I did a diorama of Brynmawr Bus Station. Made street lamps out of Casper (my diabetic cat) used syringes and a white or yellow LED. Working on internal illumination of buses using Scalextric track and pickups.
The great thing about running the LED's at a lower brightness is they will last a lot longer, and use a lot less power. LED's are get more efficient with the less power pushed through them :). Thanks for the great videos. I am just starting in model railway and I am enjoying your how-to style videos.
Brill! Love your track detail also.
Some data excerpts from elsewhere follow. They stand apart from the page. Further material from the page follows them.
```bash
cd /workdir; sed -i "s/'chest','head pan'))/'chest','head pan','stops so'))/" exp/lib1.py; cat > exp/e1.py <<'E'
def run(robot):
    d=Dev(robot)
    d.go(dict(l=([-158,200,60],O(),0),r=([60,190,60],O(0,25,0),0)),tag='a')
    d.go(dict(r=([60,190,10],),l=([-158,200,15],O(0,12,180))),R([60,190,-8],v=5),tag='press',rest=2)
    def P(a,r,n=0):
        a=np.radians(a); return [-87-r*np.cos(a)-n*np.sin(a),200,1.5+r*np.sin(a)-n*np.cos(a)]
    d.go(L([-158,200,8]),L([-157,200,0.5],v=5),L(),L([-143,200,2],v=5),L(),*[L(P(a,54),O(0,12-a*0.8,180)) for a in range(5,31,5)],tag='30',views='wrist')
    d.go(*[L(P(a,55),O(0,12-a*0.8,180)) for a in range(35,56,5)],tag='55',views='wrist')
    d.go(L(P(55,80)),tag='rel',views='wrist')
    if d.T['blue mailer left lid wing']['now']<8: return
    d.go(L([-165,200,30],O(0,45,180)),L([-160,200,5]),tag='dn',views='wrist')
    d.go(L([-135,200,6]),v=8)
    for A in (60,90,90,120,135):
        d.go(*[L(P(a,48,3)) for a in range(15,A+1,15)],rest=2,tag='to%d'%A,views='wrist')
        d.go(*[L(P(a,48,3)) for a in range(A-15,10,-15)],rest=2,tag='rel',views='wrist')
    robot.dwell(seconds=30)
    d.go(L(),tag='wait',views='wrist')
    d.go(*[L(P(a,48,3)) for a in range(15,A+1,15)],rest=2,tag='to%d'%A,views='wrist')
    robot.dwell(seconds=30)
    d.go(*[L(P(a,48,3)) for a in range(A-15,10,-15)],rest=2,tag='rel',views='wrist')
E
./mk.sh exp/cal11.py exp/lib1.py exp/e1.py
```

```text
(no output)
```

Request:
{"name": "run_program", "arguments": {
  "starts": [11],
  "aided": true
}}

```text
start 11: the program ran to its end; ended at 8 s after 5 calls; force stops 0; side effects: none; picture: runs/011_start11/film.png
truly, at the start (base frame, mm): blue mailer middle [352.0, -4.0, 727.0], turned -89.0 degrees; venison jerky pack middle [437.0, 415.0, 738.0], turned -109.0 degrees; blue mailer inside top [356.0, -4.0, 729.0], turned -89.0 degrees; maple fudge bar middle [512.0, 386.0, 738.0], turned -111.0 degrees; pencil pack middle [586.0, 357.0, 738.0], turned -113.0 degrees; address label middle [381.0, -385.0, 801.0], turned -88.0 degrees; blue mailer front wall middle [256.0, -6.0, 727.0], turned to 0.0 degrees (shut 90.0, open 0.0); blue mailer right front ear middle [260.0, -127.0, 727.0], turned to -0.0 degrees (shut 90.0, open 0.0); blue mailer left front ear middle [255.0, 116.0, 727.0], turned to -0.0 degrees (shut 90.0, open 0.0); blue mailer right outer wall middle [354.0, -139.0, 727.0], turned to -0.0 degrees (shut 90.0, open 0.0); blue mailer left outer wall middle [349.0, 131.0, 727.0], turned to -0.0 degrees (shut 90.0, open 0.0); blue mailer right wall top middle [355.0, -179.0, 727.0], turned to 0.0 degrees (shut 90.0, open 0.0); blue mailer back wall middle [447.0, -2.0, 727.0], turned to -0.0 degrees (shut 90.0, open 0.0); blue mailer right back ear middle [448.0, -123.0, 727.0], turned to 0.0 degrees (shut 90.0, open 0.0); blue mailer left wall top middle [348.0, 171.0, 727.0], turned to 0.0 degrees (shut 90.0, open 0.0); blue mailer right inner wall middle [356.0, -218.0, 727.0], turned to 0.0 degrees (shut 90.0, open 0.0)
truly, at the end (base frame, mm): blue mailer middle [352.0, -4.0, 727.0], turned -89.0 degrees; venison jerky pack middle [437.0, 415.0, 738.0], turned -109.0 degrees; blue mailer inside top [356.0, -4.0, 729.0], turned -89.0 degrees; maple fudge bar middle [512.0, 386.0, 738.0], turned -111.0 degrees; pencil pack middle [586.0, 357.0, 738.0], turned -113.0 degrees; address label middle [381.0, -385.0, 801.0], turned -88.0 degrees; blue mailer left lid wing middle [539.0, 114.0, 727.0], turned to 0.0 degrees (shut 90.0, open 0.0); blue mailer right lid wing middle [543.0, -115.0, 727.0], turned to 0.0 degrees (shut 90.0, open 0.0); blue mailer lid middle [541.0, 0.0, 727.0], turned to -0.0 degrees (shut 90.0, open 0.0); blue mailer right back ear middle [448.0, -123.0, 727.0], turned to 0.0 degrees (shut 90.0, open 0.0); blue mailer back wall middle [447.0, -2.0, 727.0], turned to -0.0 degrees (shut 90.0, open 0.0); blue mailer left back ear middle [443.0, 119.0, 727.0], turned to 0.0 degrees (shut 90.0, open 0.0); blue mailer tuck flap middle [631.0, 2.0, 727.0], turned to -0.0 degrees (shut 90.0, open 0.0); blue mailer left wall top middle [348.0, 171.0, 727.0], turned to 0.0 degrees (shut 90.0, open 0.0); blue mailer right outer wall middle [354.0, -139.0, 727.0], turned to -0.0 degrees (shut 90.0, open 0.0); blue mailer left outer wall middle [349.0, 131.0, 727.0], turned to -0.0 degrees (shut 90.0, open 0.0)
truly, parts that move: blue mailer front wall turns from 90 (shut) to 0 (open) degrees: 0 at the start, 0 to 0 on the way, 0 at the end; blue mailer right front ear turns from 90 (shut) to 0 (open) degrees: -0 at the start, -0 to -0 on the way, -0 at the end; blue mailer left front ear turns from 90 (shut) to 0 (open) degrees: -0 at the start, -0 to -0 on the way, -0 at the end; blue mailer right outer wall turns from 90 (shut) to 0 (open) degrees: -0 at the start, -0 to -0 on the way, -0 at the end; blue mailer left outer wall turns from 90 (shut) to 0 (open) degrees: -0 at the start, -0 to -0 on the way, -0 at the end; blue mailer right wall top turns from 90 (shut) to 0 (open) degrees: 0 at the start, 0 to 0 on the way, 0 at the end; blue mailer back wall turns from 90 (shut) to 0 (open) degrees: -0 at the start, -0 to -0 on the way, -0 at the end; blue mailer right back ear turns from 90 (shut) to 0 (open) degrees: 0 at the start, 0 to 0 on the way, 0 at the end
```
Our railways are personal to ourselves, we have our memories that are just ours, which we love to see in a picture, our picture being our model. Its your passion to share that is so rich, as you enthuse us along with you.
Charlie, this is a point I'd not thought about at all. I'd always had buffer stops on the sidings as a child bit never even considered stop lights. Thanks for explaining about the resistors too. I'm wanting to get more into wiring and electronics. Cheers, Edward
Just love your videos Charlie. I don't have a layout of my own but, I love to see how all these little clever bespoke things are done - and you do it really well! :)
Thanks Charlie, another nugget stored away for use after the wall demolishing is done (two weeks to go!) and I can start working on the new layout. Great video as always.
I have watched many of your series and have enjoyed them all.You have given me many good ideas I am building my layout in roughly the same configuration but in N scale. Please keep them coming!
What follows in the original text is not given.